Restaurando a biodiversidade e os meios de subsistência 

Enfrentar esse desafio exigirá um nível extraordinário de colaboração entre os setores, diz Khalil Walji, cientista do Centro de Pesquisa Florestal Internacional e do Centro Internacional de Pesquisa em Agrofloresta (CIFOR-ICRAF) e pesquisador principal do projeto piloto de Monitoramento de Restauração de Ecossistemas da Meta 2 do GFB. Essa iniciativa se concentra em ajudar os países a projetar, definir e implementar metas nacionais alinhadas com a ambiciosa meta do Marco Global de Biodiversidade de restaurar 30% de todos os ecossistemas degradados até 2030 (Meta 2). 

“Um dos elementos transformadores da nova estrutura, que se baseia nas lições do insucesso de sua antecessora (as Metas de Aichi), é o impulso para uma abordagem de toda a sociedade e de todo o governo”, disse Walji. É uma mudança significativa em relação à maneira tradicional de fazer as coisas, em que um ministério do clima lidava apenas com questões climáticas, ou um ministério do meio ambiente se concentrava apenas na biodiversidade. Agora há um reconhecimento da natureza inerentemente intersetorial das múltiplas crises e dos fatores que provocam a perda da biodiversidade e a mudança no uso da terra.” 

“A restauração de ecossistemas é uma tarefa complexa e de longo prazo, que apresenta desafios significativos durante todo o processo de restauração: além da complexidade, a restauração exige uma abordagem intersetorial”, acrescentou Walji. “A maioria das terras degradadas está fora das áreas protegidas e grande parte delas está em terras privadas ou comunitárias, portanto, a colaboração é fundamental. Para aproveitar ao máximo essas oportunidades, precisamos promover parcerias e reunir todos os atores relevantes para integrar as Estratégias e Planos de Ação Nacionais de Biodiversidade (NBSAPs) ao processo nacional de tomada de decisões.
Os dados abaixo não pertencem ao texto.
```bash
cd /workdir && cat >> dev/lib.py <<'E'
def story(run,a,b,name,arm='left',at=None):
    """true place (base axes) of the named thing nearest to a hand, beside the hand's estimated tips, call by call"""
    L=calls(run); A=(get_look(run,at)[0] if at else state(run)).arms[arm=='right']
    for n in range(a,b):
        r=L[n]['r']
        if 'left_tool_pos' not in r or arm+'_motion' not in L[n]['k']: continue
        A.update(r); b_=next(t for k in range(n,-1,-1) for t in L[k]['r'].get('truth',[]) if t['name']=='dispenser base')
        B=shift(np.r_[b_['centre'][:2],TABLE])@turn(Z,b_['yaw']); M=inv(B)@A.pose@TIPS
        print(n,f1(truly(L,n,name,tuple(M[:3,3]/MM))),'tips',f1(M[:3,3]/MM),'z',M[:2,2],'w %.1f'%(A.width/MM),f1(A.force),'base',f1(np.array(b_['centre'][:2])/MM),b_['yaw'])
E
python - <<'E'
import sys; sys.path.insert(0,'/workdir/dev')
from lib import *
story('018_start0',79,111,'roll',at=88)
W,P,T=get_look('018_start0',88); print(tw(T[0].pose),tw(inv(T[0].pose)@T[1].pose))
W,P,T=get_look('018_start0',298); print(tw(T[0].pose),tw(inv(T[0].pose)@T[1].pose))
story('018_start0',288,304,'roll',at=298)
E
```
O sucesso da restauração dos ecossistemas de que a biodiversidade precisa dependerá não apenas de fatores ambientais, mas também da harmonização de interesses em agricultura, finanças, governança e meios de subsistência locais”. 

O projeto testou iniciativas em quatro países – Burkina Faso, Quênia, Peru e Vietnã – para apoiar o desenvolvimento de estratégias nacionais e subnacionais de restauração e estruturas de monitoramento. Esses esforços convergiram em uma série de diálogos nacionais e na publicação do Guia de Recursos da Meta 2, uma ferramenta de autoavaliação para alinhamento com a orientação global e um resumo de avaliação de capacidade para apoiar os países no desenvolvimento de suas NBSAPs atualizadas. 

No Peru, o diálogo nacional foi particularmente valioso devido à sobreposição de mandatos entre os Ministérios do Meio Ambiente e da Agricultura, ambos responsáveis pela restauração, mas em diferentes tipos de paisagens. “Houve um desalinhamento notável das políticas”, disse Walji. “Em nível subnacional, os tomadores de decisão geralmente não sabem qual política seguir devido a diretrizes conflitantes. Eles devem aderir às políticas agrícolas ou às estratégias de biodiversidade? Isso geralmente depende da influência do ministério responsável”.